The same groups that did a pretty good job last year of convincing former CBS news anchor Katie Couric that giving antibiotics to the healthy animals we eat is not a good idea now have decided to try their arguments on a big city federal judge.

They’ve sued FDA Commissioner Margaret Hamburg and Secretary of Health and Human Services Kathleen Sebelius in U.S. District Court for the Southern District of New York (Manhattan). In a complaint filed Wednesday, they ask that the Food and Drug Administration be ordered to withdraw its approvals for the nontherapeutic uses of antibiotics in livestock.

If successful, it would mean antibiotics could not be used in animal feed and water to spur growth or for other non-medical purposes. The CBS News series last year suggesting such action was needed was met with stiff criticism from America’s animal agriculture industry, which says those seeking to restrict antibiotic uses are using unsupported assertions.

Four of the suing groups — the Center for Science in the Public Interest (CSPI), Food Animal Concerns Trust (FACT), Public Citizen, and the Union of Concerned Scientists (UCS) — have twice petitioned FDA to take action on its own, once in 1999 and again in 2005.

FDA never issued a final response to either petition, the groups say. FDA did issue a draft policy guidance document last year and has been moving toward a two-prong approach of limiting the use of certain antibiotics to help livestock growth and putting more responsibility on licensed veterinarians to supervise antibiotic use in food animals.
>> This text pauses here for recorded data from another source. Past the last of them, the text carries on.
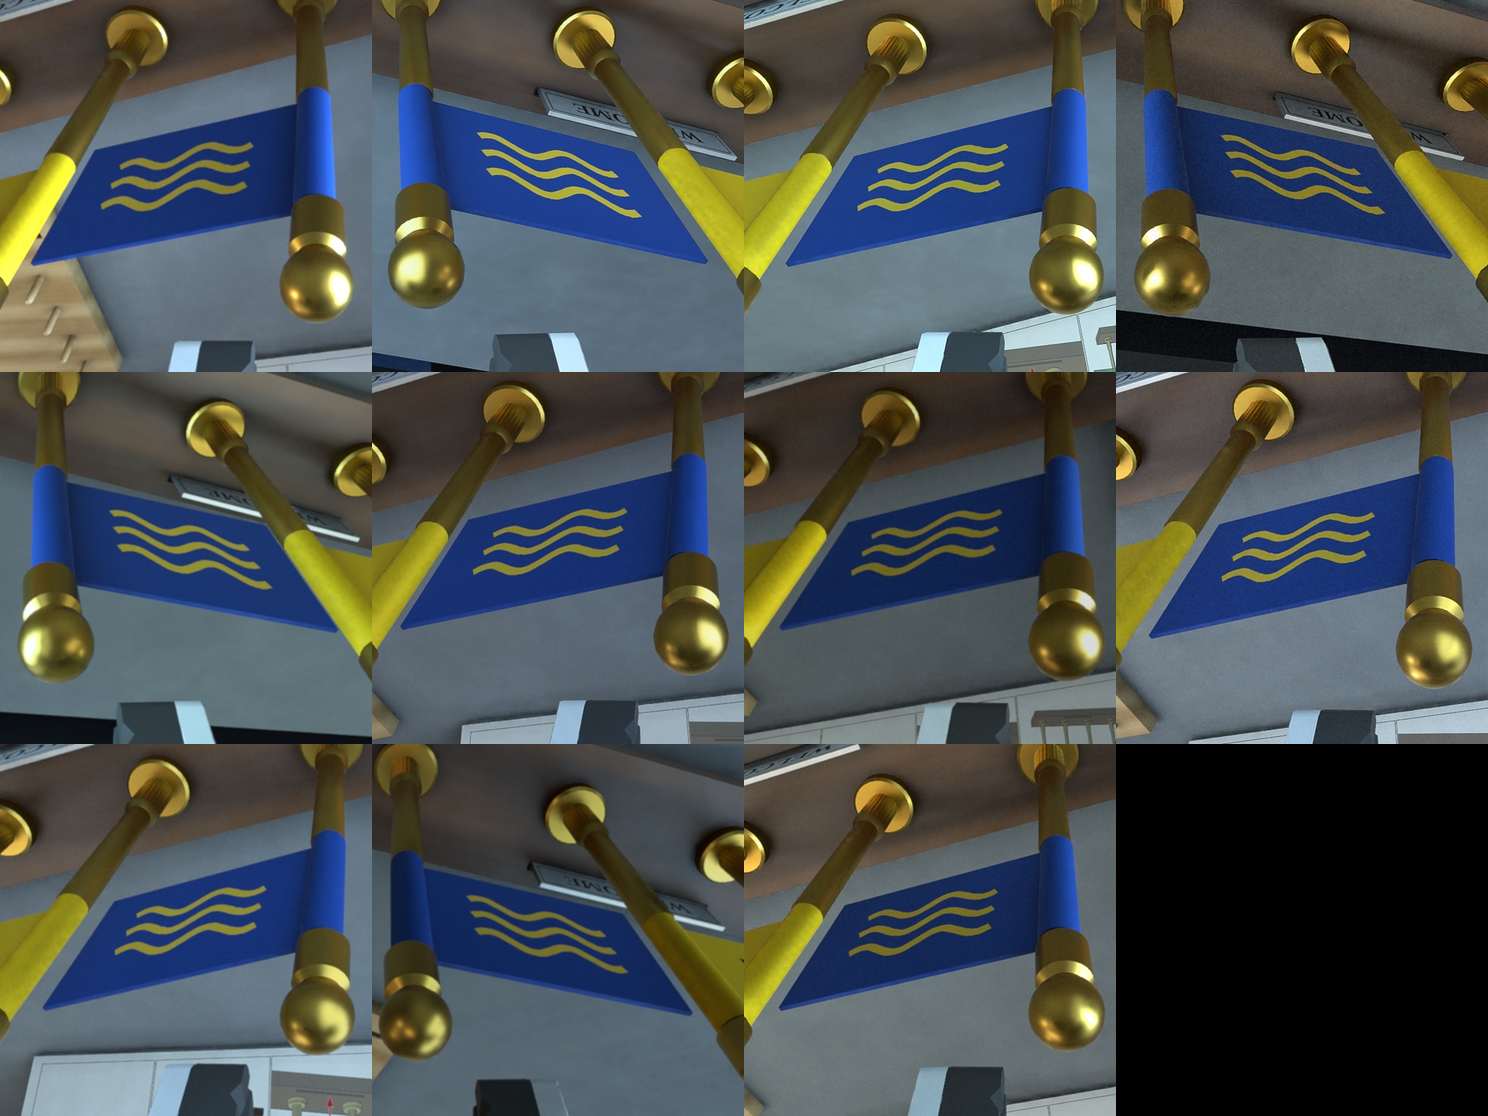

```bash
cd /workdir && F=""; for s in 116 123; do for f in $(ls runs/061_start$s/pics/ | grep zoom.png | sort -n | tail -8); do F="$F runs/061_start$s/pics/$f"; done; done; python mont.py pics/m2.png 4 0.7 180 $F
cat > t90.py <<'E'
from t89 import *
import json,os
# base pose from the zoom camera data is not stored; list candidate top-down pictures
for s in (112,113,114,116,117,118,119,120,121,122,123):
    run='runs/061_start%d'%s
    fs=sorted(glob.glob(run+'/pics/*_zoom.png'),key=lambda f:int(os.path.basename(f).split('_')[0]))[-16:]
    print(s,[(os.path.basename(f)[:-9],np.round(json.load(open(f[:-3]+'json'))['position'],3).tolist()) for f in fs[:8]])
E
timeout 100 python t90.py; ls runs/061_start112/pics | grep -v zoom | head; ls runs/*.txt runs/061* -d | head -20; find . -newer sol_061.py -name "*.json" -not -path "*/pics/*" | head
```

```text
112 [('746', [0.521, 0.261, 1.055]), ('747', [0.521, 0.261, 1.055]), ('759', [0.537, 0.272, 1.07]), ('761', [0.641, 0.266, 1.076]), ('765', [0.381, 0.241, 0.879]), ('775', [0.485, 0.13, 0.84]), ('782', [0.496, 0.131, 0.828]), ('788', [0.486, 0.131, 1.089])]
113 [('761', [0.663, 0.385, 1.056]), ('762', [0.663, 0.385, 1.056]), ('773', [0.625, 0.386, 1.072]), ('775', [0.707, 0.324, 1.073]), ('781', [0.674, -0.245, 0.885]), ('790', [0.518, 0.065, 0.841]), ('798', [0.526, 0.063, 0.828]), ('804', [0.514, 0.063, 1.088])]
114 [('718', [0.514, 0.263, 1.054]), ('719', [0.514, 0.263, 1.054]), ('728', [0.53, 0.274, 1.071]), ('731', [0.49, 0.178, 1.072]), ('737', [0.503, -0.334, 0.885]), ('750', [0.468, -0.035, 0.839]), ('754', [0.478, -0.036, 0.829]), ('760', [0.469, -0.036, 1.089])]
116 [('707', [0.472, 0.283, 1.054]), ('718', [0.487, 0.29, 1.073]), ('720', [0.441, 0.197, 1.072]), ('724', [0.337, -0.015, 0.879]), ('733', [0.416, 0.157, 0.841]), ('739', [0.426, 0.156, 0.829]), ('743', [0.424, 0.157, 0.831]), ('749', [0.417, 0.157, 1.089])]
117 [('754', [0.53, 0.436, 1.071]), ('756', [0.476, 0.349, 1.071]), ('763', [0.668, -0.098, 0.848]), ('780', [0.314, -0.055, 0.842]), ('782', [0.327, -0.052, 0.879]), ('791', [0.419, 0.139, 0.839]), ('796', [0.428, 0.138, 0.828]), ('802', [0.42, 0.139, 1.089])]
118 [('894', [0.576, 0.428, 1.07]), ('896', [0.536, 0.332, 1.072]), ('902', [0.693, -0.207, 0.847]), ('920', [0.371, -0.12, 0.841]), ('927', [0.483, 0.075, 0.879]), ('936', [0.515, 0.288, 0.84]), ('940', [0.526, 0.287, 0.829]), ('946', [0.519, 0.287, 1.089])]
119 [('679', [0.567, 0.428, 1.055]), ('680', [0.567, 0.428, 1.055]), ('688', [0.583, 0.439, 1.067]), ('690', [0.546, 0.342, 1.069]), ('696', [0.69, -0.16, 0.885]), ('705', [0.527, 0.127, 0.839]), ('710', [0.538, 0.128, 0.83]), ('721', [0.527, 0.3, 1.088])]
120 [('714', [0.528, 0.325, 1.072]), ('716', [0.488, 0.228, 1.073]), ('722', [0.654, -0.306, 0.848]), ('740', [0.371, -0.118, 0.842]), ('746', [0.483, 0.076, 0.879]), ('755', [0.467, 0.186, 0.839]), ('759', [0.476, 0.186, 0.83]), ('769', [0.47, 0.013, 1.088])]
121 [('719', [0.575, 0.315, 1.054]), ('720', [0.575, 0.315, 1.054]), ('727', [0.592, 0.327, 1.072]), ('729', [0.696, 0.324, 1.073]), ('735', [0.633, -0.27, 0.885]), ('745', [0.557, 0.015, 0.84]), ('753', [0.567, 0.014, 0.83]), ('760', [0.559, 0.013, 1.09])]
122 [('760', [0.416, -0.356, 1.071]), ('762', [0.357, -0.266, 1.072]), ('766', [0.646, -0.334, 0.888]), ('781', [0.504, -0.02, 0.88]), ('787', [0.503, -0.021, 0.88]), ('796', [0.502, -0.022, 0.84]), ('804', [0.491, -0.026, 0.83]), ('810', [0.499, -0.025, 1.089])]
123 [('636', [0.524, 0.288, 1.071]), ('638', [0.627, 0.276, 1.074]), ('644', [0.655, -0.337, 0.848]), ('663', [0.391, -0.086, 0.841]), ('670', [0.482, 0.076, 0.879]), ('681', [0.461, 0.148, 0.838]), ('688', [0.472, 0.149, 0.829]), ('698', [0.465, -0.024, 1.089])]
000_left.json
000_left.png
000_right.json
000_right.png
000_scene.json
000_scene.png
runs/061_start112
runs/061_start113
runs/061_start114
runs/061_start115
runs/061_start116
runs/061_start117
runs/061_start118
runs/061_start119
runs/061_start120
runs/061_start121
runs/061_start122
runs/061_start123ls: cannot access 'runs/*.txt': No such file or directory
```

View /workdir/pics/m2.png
But that strikes some public health experts as asking the fox to guard the proverbial chicken house, as the American Veterinary Medical Association is a longtime opponent of any restrictions on food-animal antibiotic use.

The groups — the fifth being the Natural Resources Defense Council — want the approvals for subtherapeutic uses of penicillin and tetracyclines in animal feed withdrawn. And they want FDA to issue final responses to their petitions by a court-ordered deadline.

In their 25-page complaint, the groups charge “the misuse and overuse of antibiotics has given rise to a growing and dangerous trend of antibiotic resistance.”

They say bacteria resistant to one or more antibiotics are making it difficult to treat human infections, requiring longer and more expensive hospitals stays, and resulting in more fatalities.

The complaint quotes an Institute of Medicine of the National Academy of Sciences warning that “the specter of untreatable infections — a regression to the pre-antibiotic era — is looming just around the corner.”

The complaint also reaches back more than 30 years to 1977, when FDA first found that feeding animals antibiotics used in human medicine — penicillin and tetracyclines — could promote antibiotic-resistant bacteria able to infect people.

The filing of the lawsuit caught the attention of Maryn McKenna, food-policy journalist and blogger who wrote the book “SUPERBUG,” (www.Superbugthebook.com), which tells the story of bacteria resistant to antibiotics.

“What’s fascinating about this suit is its careful recounting of the number of times the FDA tried to do the right thing in limiting growth promoters, until various Congressional actors forced the agency to back down,” McKenna told Food Safety News.  “I don’t know enough about the courts and federal agencies to know whether the suit will achieve the results it asks for — but in its making public the history of non-action on agricultural antibiotic overuse, it establishes that this isn’t a scientific question anymore, but a political one.”

(The author of SUPERBUG expands on her comments in her own post.)

The only microbiologist in Congress also commented in the lawsuit.

“The growth of potentially deadly antibiotic-resistant bacteria is a looming public health crisis in America,” said U.S. Rep. Louise Slaughter, D-NY, in a news release.  “Today’s lawsuit is an indication of the growing concern about the overuse of antibiotics in agriculture. We should be able to buy our food without worrying that eating it will expose our families to bacteria no longer responsive to medical treatments. The FDA needs to take common sense steps to reduce the needless use of antibiotics in healthy animals, and protect human beings.”    

Slaughter has sponsored legislation to limit the use of antibiotics in animal agriculture since 2007 without success.